Gail Albert Halaban, Paris Views.
À l’inverse, le photographe américain Arne Svenson (né en 1952) ne s’intéresse quant à lui pas aux habitants des lieux lorsqu’il photographie les fenêtres de ses voisins new-yorkais pour sa série « The Neighbors », mais aux jeux de formes, de couleurs et de lumière. Et comme ceux qu’il a pris en photo l’ont été à leur insu, les photographies obtenues ne montrent aucun visage ; ou en tout cas, si on en distingue, ces visages ne sont pas identifiables. La question de la frontière entre art et voyeurisme peut se poser, dans la mesure où il s’agit de photographies de l’intimité des gens, représentant leur espace privé et obtenues sans le consentement des personnes concernées.
Il indique à propos de son projet :
The grid structure of the windows frame the quotidian activities of the neighbors, forming images which are puzzling, endearing, theatrical and often seem to mimic art history, from Delacroix to Vermeer.

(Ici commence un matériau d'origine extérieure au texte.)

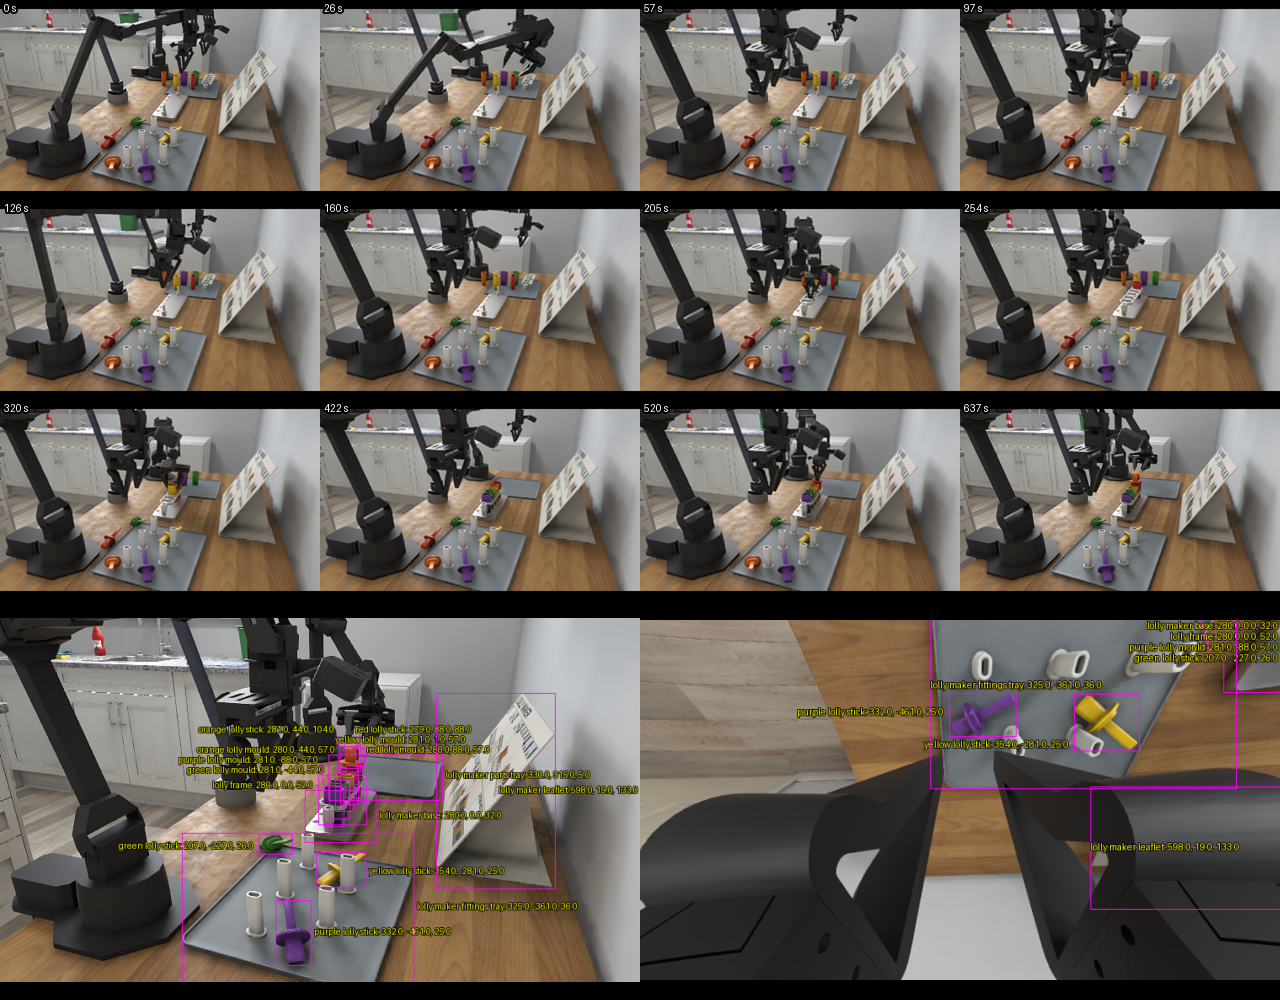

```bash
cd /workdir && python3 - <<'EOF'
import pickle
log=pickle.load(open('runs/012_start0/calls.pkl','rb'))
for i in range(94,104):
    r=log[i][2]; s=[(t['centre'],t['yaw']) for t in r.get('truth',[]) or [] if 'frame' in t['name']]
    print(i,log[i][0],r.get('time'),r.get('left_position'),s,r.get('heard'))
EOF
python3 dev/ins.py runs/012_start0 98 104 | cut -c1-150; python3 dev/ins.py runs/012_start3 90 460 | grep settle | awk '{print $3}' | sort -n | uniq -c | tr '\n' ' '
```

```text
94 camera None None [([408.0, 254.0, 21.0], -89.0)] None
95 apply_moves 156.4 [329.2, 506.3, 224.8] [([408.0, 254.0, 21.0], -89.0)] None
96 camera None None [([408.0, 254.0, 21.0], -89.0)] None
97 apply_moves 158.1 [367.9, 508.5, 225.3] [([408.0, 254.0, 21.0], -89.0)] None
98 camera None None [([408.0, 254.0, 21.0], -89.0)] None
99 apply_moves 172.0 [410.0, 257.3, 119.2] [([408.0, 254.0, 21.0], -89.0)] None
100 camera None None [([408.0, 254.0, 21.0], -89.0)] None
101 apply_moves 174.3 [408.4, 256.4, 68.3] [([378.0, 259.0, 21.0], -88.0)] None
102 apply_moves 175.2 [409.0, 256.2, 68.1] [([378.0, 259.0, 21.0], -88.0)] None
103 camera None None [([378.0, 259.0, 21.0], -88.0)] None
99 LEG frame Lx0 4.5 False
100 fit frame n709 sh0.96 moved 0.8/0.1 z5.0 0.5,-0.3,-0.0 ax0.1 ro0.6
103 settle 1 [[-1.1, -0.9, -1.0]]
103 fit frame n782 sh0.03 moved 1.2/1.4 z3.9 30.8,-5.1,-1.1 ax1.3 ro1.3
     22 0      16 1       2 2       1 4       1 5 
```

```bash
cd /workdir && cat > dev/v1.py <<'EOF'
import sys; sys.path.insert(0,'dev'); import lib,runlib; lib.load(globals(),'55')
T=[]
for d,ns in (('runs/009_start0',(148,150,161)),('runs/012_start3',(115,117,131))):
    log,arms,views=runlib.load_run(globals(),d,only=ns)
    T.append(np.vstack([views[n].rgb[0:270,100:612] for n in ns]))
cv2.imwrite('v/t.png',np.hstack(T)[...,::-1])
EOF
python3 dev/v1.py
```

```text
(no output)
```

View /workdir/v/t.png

Floriane de Lassée (née en 1977), photographe française, semble pour sa part illustrer, avec sa série de photographies « Inside Views », le caractère étouffant et oppressant des grandes villes, contrebalancé par la profusion de lumière qui semble outrepasser les limites des clichés. Elle ne se focalise pas forcément sur les habitants ; cependant, lorsque certains sont présents sur ses photographies, derrière des carreaux qui constituent un filtre entre leur espace privé, intime, et la marée urbaine qui s’étend démesurément au-delà de leurs fenêtres, ces personnages semblent être les seules manifestations d’une forme de vie, créant un contraste entre leur mobilité brièvement figée par la photographie et l’immobilité immuable de l’architecture qui les entoure. Dans chacune des photographies, le gigantisme et le caractère oppressant de la ville semblent en opposition avec les quelques humains qui la peuplent, l’un et l’autre se mettant ainsi mutuellement en valeur. Une certaine solitude émane de ces personnages, perdus au sein d’une ville qui s’étend tout autour d’eux, semblant mettre en lumière l’idée selon laquelle ils ne sont que les parties d’un tout qui les dépasse.

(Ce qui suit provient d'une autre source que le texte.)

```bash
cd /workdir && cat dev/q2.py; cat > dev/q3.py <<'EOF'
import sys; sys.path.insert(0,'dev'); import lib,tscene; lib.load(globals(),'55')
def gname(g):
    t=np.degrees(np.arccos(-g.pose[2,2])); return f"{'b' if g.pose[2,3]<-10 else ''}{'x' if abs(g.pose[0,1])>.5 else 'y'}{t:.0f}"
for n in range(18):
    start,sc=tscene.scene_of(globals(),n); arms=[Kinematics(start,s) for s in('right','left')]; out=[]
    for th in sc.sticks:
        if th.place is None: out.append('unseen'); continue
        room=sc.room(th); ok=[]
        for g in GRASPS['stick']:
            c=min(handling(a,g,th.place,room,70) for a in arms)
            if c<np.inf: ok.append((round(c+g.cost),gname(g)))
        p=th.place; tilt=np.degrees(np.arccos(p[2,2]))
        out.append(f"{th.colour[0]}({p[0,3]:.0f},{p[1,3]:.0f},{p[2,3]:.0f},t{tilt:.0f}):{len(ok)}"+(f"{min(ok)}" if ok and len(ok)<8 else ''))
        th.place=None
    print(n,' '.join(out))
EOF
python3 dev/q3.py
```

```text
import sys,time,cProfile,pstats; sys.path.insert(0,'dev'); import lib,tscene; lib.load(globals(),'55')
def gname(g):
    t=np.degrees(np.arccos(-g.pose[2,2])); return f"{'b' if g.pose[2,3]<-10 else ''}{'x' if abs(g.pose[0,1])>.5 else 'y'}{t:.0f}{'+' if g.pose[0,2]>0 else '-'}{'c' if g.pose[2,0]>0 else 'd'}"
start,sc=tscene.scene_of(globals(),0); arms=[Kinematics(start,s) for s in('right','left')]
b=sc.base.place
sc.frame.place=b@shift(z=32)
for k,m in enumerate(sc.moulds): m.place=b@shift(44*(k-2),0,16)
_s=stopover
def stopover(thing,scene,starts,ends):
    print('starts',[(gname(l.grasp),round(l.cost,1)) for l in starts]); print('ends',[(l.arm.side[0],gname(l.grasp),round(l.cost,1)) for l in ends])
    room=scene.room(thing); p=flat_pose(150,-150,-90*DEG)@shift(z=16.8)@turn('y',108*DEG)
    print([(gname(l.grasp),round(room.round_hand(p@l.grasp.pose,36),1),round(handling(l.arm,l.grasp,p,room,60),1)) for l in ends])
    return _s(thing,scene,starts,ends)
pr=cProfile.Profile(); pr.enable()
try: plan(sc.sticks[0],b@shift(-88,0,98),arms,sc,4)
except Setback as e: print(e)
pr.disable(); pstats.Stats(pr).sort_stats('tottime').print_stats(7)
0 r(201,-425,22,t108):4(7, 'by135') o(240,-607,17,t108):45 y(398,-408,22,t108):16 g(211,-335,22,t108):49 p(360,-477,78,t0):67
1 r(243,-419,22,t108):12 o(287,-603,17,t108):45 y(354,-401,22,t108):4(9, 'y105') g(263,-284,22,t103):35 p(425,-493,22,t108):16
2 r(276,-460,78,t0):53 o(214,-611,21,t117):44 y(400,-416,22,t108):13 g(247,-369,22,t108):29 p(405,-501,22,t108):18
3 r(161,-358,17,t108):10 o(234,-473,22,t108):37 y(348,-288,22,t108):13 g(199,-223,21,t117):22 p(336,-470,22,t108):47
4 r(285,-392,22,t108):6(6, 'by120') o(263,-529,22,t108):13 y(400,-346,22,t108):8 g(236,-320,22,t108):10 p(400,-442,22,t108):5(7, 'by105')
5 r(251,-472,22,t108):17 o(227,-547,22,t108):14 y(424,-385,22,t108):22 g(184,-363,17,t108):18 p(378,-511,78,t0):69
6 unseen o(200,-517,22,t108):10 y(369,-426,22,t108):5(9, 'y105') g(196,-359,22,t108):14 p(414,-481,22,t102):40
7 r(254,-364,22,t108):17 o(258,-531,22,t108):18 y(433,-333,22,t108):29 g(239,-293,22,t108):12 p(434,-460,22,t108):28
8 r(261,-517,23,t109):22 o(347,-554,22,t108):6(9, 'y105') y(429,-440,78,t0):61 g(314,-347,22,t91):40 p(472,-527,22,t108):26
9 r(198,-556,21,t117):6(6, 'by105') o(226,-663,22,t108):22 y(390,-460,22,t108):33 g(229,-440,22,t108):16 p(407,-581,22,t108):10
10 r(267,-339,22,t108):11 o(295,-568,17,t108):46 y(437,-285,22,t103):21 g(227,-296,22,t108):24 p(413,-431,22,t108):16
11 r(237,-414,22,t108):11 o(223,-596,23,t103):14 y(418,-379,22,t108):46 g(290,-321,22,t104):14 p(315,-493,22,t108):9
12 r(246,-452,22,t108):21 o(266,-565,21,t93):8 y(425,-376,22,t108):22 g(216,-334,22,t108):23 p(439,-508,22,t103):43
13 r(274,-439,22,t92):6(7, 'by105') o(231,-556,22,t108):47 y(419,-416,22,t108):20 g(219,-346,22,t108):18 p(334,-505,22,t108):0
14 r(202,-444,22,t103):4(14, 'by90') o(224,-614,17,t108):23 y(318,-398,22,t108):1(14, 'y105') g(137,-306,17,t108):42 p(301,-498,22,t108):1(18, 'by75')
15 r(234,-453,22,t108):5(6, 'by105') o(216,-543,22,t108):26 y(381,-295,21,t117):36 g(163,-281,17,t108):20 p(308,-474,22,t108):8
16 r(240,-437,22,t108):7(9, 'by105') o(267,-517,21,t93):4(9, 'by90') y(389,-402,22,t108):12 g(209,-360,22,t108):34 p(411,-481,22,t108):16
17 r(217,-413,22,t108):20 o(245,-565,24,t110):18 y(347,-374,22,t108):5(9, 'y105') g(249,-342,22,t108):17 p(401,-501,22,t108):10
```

Floriane de Lassée, « Inside Views », 2004-2011.
Source
Toutes ces photographies urbaines semblent représenter une sorte de paradoxe inhérent à l’urbain : les villes, les « agglomérations », rassemblent les gens afin de les faire vivre et interagir ensemble ; cependant la solitude demeure. Peut-être est-ce le moteur de notre curiosité vis-à-vis des fenêtres éclairées la nuit, qui nous donnent l’occasion d’apercevoir l’intimité d’autres personnes : nos regards créent du lien. Ou peut-être cette curiosité a-t-elle pour fin de nous rassurer sur la banalité de notre existence : ce qui se passe derrière les fenêtres des autres n’est pas plus palpitant que ce qui se passe derrière les nôtres.